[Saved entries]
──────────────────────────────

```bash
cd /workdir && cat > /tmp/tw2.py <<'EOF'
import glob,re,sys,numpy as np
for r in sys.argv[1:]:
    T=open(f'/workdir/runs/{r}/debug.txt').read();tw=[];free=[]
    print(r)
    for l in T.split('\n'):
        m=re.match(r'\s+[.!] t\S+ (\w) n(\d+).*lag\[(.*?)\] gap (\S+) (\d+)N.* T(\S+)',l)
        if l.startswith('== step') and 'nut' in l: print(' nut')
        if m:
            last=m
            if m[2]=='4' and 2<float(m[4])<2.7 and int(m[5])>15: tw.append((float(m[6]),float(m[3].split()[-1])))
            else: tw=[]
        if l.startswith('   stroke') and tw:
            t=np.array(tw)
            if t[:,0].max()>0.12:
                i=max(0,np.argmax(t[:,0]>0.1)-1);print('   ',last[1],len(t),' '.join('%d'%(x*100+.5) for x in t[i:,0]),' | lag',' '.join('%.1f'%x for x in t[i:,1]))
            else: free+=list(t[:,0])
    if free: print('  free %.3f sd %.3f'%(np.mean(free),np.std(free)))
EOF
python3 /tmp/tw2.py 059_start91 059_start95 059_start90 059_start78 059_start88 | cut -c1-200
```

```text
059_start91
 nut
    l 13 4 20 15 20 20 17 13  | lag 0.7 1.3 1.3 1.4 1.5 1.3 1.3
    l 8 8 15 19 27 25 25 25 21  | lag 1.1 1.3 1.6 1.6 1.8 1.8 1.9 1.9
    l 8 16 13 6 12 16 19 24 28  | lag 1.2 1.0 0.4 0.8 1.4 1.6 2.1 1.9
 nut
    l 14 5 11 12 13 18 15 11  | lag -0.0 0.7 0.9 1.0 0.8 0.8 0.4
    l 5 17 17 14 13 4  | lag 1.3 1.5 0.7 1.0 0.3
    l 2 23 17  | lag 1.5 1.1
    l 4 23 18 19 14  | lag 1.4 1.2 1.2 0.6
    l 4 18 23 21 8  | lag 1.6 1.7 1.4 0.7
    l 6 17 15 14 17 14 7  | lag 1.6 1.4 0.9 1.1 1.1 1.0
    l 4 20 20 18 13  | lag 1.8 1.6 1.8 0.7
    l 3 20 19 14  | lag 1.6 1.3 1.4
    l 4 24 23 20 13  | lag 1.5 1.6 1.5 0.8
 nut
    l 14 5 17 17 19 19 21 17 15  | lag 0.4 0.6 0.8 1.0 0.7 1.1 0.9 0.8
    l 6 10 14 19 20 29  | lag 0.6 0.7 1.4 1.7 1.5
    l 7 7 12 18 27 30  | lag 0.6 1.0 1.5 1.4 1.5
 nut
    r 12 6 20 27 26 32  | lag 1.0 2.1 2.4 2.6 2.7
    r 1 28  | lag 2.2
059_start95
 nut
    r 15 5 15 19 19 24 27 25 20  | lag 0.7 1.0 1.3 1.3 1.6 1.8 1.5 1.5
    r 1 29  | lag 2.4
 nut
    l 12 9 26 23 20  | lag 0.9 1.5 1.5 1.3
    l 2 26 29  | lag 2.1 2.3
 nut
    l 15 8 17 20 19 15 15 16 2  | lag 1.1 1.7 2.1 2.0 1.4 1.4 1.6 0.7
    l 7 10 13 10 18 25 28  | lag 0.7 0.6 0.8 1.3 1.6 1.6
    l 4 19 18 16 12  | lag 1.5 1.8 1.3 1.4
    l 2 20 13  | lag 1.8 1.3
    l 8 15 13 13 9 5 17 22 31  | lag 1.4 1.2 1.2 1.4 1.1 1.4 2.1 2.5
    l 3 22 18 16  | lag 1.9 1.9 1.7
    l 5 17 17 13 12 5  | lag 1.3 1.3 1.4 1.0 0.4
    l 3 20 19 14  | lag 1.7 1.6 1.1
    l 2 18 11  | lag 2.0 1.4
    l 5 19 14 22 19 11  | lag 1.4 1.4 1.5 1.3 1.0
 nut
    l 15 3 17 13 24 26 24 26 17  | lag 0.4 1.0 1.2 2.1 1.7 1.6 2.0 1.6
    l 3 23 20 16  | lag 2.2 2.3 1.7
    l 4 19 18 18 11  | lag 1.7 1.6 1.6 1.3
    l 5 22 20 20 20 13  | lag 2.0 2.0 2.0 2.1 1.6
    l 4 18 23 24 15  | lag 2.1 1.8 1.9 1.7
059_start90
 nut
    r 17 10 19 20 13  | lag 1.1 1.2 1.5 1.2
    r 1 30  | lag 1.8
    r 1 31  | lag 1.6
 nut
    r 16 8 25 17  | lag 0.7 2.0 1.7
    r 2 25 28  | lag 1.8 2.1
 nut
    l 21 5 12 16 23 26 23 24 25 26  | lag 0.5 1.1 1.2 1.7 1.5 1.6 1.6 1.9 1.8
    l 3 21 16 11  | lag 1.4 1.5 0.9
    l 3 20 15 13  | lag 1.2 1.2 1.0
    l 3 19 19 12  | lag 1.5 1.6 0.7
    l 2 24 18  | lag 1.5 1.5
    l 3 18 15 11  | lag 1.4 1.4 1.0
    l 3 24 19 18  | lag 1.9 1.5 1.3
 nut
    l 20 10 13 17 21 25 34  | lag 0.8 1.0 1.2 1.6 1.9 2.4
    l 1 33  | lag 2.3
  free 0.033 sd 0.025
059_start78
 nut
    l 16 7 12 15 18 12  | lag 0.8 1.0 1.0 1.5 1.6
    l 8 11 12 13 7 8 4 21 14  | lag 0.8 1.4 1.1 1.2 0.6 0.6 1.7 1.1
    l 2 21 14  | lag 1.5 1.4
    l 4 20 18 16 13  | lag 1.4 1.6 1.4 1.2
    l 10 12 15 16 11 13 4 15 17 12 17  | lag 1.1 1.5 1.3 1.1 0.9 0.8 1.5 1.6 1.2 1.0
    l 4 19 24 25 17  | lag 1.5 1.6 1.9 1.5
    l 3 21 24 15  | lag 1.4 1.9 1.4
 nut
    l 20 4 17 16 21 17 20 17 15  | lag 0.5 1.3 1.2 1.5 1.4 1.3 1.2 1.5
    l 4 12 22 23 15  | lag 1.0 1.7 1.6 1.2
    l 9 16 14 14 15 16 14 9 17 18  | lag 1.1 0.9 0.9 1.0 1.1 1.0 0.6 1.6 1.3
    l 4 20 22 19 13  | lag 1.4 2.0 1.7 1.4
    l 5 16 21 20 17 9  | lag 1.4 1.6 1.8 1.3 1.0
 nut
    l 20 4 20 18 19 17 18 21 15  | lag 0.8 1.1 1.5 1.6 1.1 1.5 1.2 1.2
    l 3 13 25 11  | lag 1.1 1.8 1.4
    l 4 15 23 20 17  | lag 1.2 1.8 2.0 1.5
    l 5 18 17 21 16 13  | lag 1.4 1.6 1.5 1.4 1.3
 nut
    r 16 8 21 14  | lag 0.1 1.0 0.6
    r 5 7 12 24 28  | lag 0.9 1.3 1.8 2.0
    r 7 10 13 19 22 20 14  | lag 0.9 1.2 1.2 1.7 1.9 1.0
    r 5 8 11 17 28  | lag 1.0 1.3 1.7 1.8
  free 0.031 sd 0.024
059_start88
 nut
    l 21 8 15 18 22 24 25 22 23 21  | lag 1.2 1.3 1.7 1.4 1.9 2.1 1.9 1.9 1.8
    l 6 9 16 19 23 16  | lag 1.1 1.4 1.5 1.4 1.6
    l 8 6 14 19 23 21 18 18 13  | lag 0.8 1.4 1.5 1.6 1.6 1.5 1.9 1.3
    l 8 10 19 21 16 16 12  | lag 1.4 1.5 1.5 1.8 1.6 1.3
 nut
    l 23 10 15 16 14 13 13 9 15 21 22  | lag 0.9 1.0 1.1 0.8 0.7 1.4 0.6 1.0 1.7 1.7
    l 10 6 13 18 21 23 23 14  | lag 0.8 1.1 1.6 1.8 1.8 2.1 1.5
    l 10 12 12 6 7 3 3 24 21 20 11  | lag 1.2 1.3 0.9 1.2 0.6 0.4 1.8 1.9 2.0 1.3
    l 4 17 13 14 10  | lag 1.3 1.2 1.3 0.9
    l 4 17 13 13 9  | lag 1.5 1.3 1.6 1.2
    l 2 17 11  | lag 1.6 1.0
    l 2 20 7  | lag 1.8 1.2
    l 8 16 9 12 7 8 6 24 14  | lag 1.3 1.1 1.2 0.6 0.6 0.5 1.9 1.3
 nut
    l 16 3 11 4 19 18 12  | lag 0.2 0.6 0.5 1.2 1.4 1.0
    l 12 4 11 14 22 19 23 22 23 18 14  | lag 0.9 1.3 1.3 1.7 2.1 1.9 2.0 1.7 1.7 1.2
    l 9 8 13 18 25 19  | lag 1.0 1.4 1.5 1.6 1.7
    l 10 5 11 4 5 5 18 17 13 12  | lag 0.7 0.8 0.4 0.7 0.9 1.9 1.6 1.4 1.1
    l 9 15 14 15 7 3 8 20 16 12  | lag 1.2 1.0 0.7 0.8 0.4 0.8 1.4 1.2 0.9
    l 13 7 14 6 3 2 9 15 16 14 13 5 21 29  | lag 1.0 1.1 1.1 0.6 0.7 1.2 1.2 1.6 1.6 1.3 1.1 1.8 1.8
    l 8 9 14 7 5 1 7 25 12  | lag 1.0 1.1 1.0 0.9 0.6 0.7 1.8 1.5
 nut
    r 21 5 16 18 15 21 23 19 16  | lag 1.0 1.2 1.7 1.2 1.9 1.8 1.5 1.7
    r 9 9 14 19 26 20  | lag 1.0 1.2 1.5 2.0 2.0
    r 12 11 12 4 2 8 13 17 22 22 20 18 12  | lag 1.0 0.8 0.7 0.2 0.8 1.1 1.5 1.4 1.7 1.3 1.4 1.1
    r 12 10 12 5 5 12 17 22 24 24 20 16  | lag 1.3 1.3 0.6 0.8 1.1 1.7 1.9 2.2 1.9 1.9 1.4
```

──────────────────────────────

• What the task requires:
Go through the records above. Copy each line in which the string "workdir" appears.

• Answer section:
cd /workdir && cat > /tmp/tw2.py <<'EOF'
    T=open(f'/workdir/runs/{r}/debug.txt').read();tw=[];free=[]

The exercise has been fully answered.